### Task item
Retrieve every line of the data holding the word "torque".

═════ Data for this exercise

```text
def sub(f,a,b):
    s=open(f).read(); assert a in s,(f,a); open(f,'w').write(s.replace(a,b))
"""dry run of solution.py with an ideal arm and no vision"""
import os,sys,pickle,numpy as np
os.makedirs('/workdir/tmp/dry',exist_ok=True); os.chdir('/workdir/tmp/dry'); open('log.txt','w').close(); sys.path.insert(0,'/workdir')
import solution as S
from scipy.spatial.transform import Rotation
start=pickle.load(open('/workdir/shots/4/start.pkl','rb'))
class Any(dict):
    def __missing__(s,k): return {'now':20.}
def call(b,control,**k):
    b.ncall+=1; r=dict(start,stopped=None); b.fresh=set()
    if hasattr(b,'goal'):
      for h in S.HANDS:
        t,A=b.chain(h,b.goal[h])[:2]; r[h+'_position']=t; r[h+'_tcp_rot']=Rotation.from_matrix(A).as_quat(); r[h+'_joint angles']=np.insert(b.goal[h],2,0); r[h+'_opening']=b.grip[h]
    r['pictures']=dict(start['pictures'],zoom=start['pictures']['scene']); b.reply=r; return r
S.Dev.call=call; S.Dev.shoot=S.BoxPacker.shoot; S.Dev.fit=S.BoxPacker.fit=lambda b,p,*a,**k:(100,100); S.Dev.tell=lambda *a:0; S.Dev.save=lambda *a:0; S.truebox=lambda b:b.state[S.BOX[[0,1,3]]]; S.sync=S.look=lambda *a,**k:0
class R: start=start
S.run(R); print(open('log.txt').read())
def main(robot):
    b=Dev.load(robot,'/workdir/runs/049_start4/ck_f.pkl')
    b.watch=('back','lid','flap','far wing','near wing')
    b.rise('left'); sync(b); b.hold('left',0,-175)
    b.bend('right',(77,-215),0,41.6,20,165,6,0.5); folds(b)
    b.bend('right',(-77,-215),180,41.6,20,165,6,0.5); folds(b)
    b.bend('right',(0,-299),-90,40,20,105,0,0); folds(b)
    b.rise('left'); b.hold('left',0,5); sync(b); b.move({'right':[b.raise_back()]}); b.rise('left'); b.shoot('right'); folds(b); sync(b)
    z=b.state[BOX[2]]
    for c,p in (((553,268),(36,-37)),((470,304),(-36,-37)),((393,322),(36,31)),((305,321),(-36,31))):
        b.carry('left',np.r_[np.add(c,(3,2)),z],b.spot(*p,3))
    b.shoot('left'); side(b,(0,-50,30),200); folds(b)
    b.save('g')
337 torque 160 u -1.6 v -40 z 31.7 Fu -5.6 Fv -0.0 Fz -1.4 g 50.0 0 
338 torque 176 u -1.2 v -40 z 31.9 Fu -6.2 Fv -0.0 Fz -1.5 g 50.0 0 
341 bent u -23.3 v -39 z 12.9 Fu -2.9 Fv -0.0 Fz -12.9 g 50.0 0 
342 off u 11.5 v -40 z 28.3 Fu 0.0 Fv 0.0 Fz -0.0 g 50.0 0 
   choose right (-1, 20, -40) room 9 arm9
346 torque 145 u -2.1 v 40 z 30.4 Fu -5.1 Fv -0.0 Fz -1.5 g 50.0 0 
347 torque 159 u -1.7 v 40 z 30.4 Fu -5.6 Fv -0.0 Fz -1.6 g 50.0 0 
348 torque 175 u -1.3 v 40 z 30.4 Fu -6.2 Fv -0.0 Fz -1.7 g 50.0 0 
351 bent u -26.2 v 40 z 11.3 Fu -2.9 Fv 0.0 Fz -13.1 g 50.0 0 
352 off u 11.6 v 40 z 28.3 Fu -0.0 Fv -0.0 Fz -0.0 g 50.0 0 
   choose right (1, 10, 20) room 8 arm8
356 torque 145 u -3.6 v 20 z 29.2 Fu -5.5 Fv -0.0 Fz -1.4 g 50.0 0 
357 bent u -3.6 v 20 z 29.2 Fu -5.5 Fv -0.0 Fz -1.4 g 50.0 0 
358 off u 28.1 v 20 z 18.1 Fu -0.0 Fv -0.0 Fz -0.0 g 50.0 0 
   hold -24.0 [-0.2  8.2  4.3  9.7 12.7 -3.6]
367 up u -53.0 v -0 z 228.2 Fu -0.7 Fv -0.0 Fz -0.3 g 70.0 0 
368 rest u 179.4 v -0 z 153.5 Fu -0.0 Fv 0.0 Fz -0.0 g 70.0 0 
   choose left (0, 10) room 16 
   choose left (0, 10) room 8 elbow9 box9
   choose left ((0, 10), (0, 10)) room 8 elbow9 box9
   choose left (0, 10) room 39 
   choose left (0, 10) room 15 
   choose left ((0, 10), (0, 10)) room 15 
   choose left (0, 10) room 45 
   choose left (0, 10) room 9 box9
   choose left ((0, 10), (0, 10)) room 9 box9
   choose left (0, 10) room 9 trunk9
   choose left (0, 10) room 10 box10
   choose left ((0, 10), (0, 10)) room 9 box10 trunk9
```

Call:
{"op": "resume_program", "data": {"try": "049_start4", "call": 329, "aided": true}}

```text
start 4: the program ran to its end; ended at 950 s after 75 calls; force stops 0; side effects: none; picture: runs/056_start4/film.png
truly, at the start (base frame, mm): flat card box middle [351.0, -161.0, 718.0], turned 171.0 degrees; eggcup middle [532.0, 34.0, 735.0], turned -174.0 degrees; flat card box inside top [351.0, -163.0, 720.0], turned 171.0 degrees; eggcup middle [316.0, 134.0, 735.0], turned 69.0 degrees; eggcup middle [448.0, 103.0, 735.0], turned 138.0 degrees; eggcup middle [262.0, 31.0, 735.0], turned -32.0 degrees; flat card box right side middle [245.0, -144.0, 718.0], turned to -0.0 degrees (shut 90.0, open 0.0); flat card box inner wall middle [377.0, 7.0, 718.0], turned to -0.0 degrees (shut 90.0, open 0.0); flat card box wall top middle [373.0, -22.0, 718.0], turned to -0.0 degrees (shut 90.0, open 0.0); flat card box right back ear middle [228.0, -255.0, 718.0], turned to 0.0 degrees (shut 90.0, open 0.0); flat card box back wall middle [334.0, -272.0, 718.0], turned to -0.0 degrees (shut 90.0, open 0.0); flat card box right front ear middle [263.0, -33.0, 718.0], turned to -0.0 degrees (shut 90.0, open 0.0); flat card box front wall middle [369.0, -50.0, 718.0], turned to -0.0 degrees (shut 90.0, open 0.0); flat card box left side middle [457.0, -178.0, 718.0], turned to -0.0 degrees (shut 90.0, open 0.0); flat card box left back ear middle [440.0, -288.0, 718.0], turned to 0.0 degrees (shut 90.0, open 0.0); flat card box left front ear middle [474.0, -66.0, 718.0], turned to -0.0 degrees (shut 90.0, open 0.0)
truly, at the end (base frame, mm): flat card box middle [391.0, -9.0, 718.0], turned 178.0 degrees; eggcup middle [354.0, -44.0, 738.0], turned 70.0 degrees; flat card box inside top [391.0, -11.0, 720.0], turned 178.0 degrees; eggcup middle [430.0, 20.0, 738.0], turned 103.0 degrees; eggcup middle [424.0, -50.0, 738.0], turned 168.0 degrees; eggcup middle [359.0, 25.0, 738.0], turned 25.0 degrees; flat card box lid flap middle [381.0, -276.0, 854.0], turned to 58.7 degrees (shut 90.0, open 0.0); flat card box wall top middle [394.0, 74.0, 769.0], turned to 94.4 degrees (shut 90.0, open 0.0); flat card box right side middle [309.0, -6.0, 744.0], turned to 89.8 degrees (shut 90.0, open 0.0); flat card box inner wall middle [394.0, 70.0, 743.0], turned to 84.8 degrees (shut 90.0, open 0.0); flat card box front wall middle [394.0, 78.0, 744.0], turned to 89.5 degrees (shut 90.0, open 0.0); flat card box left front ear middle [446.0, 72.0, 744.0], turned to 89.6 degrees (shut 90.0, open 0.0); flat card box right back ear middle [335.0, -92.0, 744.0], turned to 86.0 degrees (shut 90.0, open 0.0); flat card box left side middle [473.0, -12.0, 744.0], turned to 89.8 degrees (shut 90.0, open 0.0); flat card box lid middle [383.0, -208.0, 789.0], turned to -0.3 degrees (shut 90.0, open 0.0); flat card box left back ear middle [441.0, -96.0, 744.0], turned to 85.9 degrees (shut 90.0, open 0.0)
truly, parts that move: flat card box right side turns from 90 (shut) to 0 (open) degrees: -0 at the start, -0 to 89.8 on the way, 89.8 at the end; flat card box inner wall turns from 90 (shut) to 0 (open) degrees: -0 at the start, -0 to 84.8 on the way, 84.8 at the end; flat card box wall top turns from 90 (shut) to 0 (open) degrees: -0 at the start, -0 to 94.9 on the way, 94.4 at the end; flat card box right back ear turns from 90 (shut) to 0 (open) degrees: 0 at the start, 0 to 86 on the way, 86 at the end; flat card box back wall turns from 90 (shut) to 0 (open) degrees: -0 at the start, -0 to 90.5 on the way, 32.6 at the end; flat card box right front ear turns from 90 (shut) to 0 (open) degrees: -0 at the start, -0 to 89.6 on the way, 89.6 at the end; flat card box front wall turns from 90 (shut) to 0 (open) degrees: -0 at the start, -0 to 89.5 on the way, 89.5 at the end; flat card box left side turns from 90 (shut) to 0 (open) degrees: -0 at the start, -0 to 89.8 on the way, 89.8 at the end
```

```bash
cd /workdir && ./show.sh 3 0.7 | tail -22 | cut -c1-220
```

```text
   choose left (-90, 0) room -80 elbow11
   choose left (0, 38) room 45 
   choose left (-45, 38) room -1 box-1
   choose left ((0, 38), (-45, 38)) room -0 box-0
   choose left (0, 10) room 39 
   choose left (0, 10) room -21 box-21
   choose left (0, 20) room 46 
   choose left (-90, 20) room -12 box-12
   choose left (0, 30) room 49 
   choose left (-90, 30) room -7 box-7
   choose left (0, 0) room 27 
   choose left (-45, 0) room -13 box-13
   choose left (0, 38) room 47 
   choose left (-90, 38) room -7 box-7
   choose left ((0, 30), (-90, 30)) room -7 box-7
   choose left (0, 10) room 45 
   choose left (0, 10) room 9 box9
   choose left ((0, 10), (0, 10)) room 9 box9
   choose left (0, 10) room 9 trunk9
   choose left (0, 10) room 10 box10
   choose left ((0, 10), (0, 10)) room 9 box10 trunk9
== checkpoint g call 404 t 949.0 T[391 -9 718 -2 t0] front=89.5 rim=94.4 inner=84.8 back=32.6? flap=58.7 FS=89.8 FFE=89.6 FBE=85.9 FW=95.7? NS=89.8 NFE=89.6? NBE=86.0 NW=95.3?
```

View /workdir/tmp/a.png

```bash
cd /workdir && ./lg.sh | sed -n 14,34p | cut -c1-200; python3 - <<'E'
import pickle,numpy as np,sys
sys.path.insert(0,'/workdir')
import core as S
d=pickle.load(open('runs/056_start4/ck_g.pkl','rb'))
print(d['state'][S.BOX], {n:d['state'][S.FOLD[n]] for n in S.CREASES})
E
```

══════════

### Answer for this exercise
337 torque 160 u -1.6 v -40 z 31.7 Fu -5.6 Fv -0.0 Fz -1.4 g 50.0 0 
338 torque 176 u -1.2 v -40 z 31.9 Fu -6.2 Fv -0.0 Fz -1.5 g 50.0 0 
346 torque 145 u -2.1 v 40 z 30.4 Fu -5.1 Fv -0.0 Fz -1.5 g 50.0 0 
347 torque 159 u -1.7 v 40 z 30.4 Fu -5.6 Fv -0.0 Fz -1.6 g 50.0 0 
348 torque 175 u -1.3 v 40 z 30.4 Fu -6.2 Fv -0.0 Fz -1.7 g 50.0 0 
356 torque 145 u -3.6 v 20 z 29.2 Fu -5.5 Fv -0.0 Fz -1.4 g 50.0 0 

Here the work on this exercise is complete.